Der neue englische Krim-Wagen
Der neue englische Krim-Wagen.
Daß die Schnecke ihr Haus auf dem Rücken mitnimmt, wenn sie verreis’t, ist bekannt. Daß man im Scherze dem Boten, der schnell sein soll, räth, er solle die Beine auf die Achseln nehmen, ist uns auch geläufig. Aber ein Wagen, der seinen Weg mitnimmt, der im Dahinrollen sich immer eine Eisenbahn baut und gleich hinter sich wieder wegnimmt, um vorn immer wieder damit weiter zu bauen, das ist uns neu und erinnert an den alten mittelalterlichen Teufel, der den Herren, welche sich ihm verschrieben hatten, während ihres Lebens sclavisch dienen mußte, wenn er die Seele endlich abfassen wollte, um seine Hölle damit zu bereichern. Unter Anderem mußte der damals geplagte Teufel einmal zwischen einer mit Vieren bespannten, im vollen Carriere fahrenden Equipage immer vor ihr das Steinpflaster aufreißen und hinter ihr gleich wieder legen, so daß nie mehr Pflaster aufgerissen war, als die Equipage Raum einnahm. Das war ein respektables Kunststück vom Herrn Beelzebub. Aber die Herren Engländer Boydell und Glasier in Camden-Town (London) haben’s doch noch weiter gebracht. Sie bauen Hunderte von kleinen Lastwagen zunächst für die Krim und die Ackerwirthschaften des Prinzen Albert, welche ihren Weg immer unter sich selbst aufbauen und hinter sich wieder wegnehmen. Wenn man einen Weg fahren soll und es giebt keinen, wie dies auf der Krim und Tausende von Meilen in den asiatischen Steppen oft Regel ist, giebt es nichts Genialeres und Praktischeres, als auf Wagen zu fahren, die sich immer diesen fehlenden Weg selbst machen, glatt wie auf dem Tische, und nicht blos Weg, sondern complete Eisenbahn. Diese Erfindung klingt auf den ersten Schreck des Hörens fabelhaft, aber mit Hülfe einer Abbildung finden wir uns leicht zurecht.

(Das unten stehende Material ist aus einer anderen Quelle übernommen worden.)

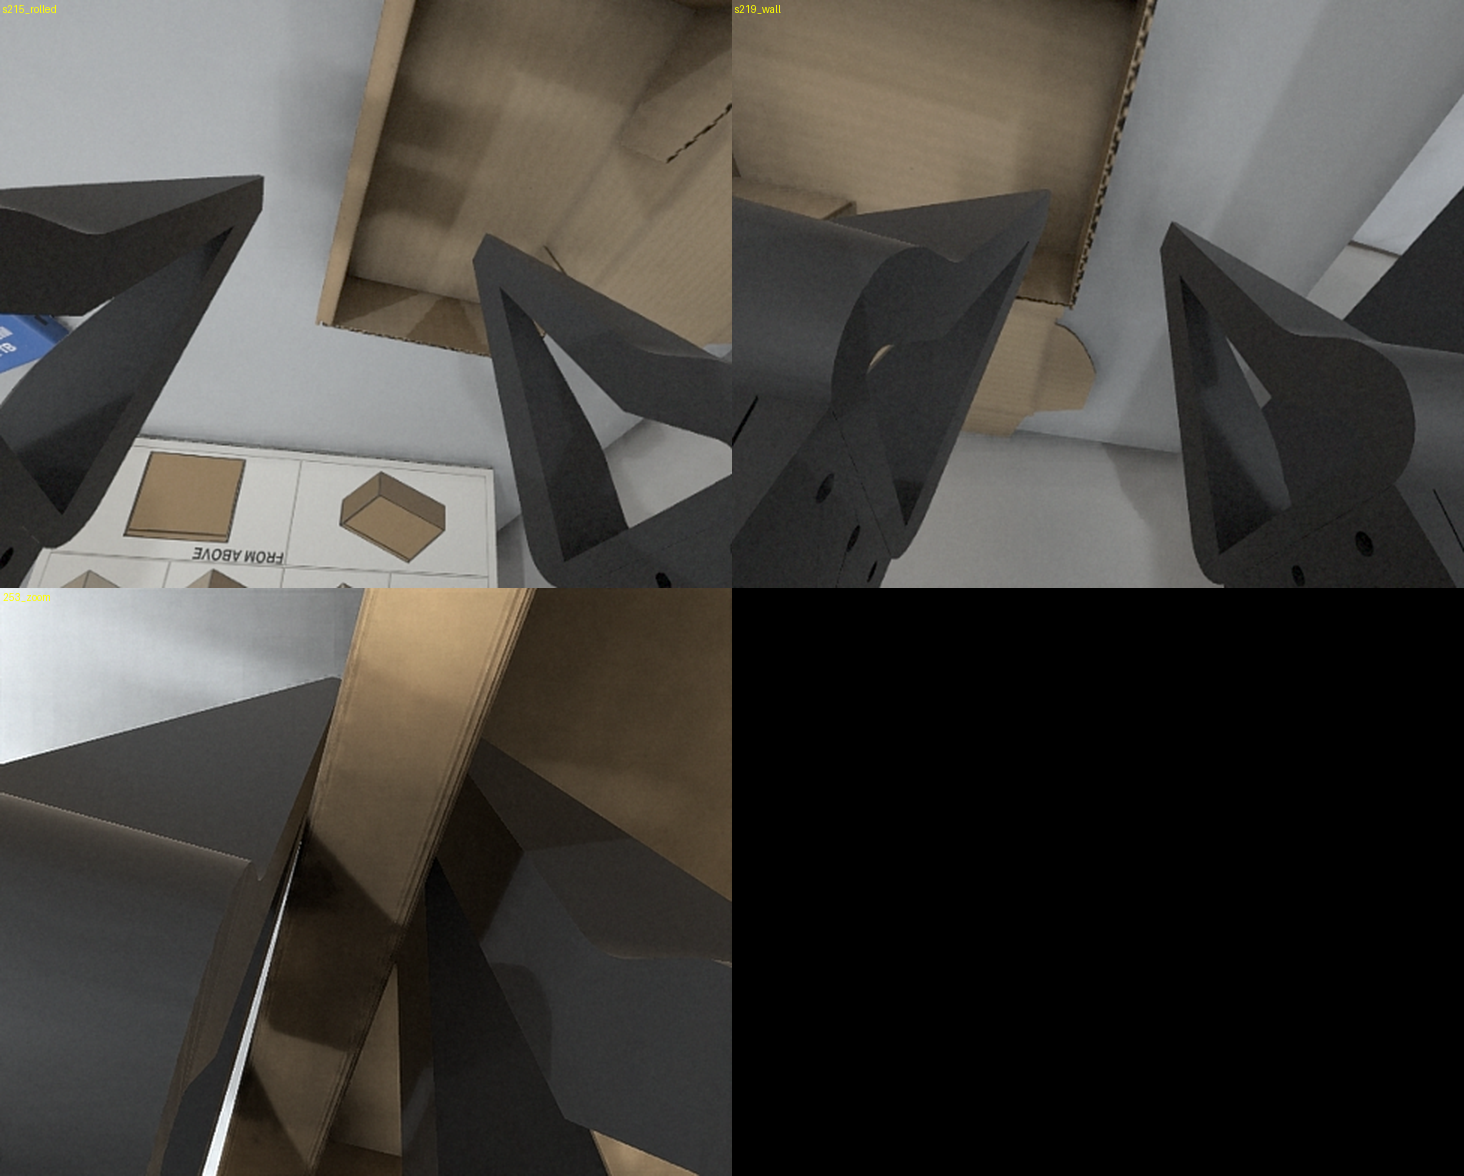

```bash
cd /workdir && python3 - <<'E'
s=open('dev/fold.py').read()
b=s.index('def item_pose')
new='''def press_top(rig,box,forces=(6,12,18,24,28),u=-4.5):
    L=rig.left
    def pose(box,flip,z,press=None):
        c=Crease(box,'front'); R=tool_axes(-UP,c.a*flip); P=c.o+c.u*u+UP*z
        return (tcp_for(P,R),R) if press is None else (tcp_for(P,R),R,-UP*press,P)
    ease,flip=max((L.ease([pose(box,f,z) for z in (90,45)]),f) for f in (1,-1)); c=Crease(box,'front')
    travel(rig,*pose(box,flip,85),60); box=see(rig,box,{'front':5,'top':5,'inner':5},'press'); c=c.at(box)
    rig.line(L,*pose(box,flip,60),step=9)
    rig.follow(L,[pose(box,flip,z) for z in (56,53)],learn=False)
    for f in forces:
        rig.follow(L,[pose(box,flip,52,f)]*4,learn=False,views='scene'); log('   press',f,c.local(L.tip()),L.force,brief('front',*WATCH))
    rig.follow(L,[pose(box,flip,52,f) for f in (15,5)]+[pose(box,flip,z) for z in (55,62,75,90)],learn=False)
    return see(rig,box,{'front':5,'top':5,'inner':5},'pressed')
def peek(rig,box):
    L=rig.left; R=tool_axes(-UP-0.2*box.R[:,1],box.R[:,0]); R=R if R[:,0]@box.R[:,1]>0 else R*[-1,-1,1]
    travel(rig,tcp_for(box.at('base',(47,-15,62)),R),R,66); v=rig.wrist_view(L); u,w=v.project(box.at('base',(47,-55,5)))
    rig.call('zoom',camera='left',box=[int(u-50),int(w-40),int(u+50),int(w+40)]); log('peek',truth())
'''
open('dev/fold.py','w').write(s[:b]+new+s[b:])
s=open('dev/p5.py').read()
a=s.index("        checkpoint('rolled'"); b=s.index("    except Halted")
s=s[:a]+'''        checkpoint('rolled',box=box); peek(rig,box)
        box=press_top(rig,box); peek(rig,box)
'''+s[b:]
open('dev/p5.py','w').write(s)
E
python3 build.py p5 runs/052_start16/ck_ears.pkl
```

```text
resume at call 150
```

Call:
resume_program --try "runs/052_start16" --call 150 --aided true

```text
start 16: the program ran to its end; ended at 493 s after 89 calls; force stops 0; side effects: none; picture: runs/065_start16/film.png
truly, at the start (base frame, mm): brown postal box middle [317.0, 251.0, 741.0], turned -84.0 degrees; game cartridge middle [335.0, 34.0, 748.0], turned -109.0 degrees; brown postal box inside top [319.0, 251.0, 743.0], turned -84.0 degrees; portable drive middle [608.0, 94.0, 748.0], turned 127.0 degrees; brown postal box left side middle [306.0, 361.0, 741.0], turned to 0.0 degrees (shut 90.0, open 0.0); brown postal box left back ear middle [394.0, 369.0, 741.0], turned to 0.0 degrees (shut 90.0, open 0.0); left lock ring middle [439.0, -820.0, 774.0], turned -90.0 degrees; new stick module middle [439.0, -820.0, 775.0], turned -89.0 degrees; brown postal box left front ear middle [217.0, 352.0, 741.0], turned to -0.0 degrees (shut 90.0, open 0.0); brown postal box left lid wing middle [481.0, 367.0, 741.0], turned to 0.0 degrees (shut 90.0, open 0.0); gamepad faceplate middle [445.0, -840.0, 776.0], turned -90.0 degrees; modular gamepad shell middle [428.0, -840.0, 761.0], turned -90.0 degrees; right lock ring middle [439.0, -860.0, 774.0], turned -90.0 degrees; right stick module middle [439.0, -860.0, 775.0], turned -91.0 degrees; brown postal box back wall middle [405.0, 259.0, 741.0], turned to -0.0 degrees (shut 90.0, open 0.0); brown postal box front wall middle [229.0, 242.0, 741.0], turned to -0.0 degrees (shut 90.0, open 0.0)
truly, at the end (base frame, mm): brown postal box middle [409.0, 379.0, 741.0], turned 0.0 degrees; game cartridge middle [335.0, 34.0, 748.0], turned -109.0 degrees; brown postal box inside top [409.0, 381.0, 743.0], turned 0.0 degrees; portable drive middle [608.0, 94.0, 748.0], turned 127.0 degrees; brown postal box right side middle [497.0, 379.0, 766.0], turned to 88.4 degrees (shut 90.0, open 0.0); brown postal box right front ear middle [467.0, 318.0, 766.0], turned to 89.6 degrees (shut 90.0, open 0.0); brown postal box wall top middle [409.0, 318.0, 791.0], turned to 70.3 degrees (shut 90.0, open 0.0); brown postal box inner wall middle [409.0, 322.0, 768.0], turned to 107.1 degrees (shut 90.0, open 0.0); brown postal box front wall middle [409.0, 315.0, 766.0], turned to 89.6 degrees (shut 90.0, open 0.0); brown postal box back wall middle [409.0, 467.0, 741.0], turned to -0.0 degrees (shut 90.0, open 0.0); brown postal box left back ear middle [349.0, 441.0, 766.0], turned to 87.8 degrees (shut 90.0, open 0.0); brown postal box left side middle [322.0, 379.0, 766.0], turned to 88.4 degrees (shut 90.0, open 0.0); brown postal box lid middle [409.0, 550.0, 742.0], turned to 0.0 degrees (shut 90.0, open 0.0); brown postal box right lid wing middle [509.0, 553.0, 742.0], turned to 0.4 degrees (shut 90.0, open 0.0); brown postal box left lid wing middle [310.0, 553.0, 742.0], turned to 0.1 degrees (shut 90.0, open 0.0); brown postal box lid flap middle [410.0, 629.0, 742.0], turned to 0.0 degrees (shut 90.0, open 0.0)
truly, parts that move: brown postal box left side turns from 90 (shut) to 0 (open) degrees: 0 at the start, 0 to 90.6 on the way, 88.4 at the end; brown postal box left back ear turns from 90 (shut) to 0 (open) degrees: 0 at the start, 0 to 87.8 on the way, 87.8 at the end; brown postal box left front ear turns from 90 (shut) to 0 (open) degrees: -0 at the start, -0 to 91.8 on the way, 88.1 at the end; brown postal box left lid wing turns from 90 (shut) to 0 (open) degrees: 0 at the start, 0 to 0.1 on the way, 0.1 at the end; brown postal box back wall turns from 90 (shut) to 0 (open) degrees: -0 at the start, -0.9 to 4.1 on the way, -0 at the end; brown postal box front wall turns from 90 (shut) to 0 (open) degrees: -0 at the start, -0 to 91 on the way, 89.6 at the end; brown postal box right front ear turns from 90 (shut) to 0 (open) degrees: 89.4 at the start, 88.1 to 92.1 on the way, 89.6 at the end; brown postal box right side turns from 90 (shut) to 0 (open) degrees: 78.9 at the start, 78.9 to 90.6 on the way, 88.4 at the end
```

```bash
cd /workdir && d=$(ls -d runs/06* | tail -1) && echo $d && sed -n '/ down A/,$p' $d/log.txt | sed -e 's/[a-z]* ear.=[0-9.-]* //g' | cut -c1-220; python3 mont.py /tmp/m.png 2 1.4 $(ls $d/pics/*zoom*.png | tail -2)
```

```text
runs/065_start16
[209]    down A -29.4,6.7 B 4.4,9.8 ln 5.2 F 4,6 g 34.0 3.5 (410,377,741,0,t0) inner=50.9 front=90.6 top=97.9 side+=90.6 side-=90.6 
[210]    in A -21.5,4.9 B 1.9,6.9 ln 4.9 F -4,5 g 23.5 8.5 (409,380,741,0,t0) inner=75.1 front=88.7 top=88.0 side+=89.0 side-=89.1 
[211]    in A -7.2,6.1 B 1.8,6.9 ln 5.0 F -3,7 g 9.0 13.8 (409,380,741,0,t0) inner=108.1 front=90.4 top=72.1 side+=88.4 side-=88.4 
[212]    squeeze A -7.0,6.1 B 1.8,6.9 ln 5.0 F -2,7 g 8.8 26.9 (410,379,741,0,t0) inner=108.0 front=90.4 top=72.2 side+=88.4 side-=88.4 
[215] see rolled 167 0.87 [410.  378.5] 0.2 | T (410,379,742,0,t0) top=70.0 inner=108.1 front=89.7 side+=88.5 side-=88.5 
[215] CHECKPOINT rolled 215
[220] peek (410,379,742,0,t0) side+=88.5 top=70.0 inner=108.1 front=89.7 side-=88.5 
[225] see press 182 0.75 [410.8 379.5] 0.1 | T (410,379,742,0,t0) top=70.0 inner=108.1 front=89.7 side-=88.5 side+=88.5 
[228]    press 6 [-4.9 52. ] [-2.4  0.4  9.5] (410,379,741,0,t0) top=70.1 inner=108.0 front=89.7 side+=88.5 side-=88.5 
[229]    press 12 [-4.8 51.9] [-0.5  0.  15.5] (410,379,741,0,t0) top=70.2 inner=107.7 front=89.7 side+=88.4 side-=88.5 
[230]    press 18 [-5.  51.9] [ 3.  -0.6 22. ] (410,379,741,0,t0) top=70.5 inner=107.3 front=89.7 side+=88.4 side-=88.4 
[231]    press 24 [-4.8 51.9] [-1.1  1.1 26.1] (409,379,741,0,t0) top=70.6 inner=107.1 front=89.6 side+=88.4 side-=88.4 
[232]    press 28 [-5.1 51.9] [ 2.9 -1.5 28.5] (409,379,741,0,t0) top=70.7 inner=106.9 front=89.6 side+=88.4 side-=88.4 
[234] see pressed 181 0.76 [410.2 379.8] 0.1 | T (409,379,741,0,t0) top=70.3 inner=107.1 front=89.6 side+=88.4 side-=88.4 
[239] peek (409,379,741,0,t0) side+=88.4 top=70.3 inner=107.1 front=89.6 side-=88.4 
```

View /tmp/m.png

Wir sehen Eisenbahnschienen rings an den Felgen der Räder angebracht, und zwar so, daß das Rad im Umdrehen immer in eine Schiene nach der andern hineinläuft und sie immer sofort nach der ersten Berührung beim Scheiden von der nächst vorhergehenden platt niederdrückt. Die Schienen bewegen sich in den Rädern in Kurbeln gerade so, daß sie sich, immer eine nach der andern, immer eine genau an die andere sich anfugend, platt auf die Erde genau unter’s Rad hinlegen, so wie sie an die Reihe kommen. So werden Löcher und Tiefen und sonstige Höcker der Erdhaut, die man rippenzerbrechend unter sich fühlt, wenn man auf Wegen fahren muß, die es gar nicht giebt, immer gerade so lang, als der Wagen braucht, zu gebahntem, glatten Eisenwege. Auch Sümpfe werden auf diese Weise hart, da die äußere Fläche der Schienen sehr breit ist und für den Moment dem Einsinken Widerstand genug entgegensetzt. Dabei gewinnt man in Fortbewegung von Lasten auf Wagen gerade die Hälfte der Locomotivkraft, d. h. ein Pferd ist vor einem solchen Wagen so viel wie zwei. Sie wurden wegen der Krimnoth erfunden und die Erfinder haben Hunderte für den Kriegsschauplatz gebaut. Doch läßt Prinz Albert kleinere und ähnlich construirte Wagen auch bereits auf seinen Wiesen und Aeckern in Anwendung bringen. Wenn man sich ein ordentliches Bild, eine deutliche mathematische Vorstellung von der Wirkung dieser mitlaufenden Schienen gemacht hat, begreift es sich sofort, daß diese Art Locomotiven alle schlechten Wege, frischgepflügtes Land, Sumpfboden u. s. w. immer fort in gute Wege [599] verwandeln und die Hälfte der Zeit und der Kraftanstrengung in Fortbewegung von Lasten sparen. Mit recht großen Rädern und langen Schienen baute sich der Wagen gewiß auch immer die nöthigen Brücken über Gräben und kleine Abgründe. Die Erfindung wird ihre Zukunft haben. Vorläufig begnügen wir uns mit dem ordentlich witzig aussehenden Bilde eines Wagens, der sich immer so viel Eisenbahn selbst baut, als er gerade braucht, so recht dem alten Teufel zum Schure, der immer gerade so viel Weg verderben mußte, als die Equipage der ihm contraktlich verschriebenen Seele einnahm.